Ingredients
1 cup buttermilk
½ cup finely ground polenta or cornmeal
1 cup unsalted butter, room temperature
1¼ cups sugar
4 large eggs
1 tablespoon grated lemon zest
1 vanilla bean
2¼ cups unbleached all-purpose flour
2 teaspoons baking powder
¾ teaspoon baking soda
¼ teaspoon salt
Lemon Caramel Sauce (recipe follows)
Lemon Caramel Sauce
2 cups sugar
4 tablespoons butter
6 tablespoons water
12 tablespoons freshly squeezed lemon juice, plus zest
1 vanilla bean, split
Directions
- Preheat oven to 350 degrees.
- In a small saucepan, warm buttermilk over low heat until bubbles form around edges of the pan then pour over polenta or cornmeal in a small bowl. Let stand for one hour to soften.
- In stand mixer using paddle attachment, cream together butter and sugar. Add eggs, lemon zest, and vanilla and beat until blended.
- Place flour, baking powder, baking soda, and salt in a separate bowl, and whisk to combine.
- Add dry ingredients to butter mixture alternating with buttermilk mixture, and beginning with dry. Mix until combined. Add batter to prepared pan, and smooth cake surface.
- Place pan in water bath and bake until a toothpick inserted into center of cake comes out clean.

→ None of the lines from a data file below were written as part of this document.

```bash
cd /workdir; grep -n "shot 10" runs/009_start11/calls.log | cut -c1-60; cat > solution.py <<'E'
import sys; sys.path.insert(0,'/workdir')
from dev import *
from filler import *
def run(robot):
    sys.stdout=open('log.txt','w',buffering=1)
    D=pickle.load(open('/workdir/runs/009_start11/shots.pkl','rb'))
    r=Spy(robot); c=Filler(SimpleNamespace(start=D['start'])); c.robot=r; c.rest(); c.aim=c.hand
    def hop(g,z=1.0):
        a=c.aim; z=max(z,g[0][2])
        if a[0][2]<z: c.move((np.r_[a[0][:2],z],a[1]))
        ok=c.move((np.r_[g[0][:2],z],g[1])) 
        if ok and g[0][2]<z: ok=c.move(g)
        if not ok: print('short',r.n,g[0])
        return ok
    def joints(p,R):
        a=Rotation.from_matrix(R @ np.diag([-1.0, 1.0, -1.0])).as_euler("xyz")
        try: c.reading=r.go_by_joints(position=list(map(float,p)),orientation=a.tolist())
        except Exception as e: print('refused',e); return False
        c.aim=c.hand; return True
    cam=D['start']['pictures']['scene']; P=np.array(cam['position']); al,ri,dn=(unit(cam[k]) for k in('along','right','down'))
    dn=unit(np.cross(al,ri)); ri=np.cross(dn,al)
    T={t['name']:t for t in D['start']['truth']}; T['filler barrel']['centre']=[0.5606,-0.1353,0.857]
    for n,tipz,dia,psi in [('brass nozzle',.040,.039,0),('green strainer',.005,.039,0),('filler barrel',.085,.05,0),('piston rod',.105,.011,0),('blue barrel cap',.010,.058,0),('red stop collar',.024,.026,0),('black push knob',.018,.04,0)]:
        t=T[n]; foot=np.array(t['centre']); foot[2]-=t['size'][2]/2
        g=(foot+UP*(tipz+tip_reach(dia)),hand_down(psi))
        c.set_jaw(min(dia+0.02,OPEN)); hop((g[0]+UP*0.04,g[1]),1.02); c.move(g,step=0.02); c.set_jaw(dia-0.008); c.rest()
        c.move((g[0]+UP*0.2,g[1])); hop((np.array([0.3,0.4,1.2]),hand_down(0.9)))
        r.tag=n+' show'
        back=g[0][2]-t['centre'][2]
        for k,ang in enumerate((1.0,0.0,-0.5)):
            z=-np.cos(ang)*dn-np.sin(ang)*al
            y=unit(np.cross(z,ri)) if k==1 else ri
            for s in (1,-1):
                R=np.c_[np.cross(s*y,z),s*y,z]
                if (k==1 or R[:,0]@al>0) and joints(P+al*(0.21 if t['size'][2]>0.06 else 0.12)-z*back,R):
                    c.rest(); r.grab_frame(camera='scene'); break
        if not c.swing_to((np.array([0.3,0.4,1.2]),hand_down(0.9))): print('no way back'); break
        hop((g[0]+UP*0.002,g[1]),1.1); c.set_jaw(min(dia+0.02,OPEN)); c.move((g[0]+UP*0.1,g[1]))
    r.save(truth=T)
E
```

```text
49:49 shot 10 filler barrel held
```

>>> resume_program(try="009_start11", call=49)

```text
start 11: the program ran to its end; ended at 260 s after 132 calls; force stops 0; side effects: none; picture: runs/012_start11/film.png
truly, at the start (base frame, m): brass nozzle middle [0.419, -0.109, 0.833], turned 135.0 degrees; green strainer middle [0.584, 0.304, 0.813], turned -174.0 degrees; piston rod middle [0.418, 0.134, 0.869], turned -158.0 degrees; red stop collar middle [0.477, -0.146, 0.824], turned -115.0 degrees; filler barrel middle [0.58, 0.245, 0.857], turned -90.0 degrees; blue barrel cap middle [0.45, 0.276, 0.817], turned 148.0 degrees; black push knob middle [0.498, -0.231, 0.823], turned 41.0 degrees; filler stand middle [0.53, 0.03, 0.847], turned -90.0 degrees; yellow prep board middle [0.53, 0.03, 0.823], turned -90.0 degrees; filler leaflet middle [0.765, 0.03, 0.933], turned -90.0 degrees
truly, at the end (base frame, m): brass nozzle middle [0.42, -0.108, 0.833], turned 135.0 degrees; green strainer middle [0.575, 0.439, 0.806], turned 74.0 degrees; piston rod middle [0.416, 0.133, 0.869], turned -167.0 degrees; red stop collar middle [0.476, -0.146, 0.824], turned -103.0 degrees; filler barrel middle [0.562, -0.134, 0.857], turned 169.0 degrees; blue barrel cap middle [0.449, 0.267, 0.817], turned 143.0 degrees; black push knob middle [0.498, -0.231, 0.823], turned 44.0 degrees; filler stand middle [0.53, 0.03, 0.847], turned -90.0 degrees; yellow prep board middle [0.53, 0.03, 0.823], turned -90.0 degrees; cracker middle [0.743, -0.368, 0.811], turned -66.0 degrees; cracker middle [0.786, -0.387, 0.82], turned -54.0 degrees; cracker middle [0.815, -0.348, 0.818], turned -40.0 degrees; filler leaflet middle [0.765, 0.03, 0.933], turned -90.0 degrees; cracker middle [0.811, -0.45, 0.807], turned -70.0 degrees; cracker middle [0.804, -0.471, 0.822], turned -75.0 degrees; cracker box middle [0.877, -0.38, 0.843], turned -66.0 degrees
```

- Let cake cool in the pan for 10 minutes. While cake is still warm, drizzle with lemon caramel sauce.
Lemon Caramel Sauce
- Pour sugar into center of a deep saucepan, and add water.
- Bring to a full boil a over high heat, and cook without stirring until sugar is amber-colored caramel, about 10 to 15 minutes. Swirl mixture occasionally to even out color.
- Carefully add lemon juice and vanilla and wait for caramel to bubble and subside. Finish with butter.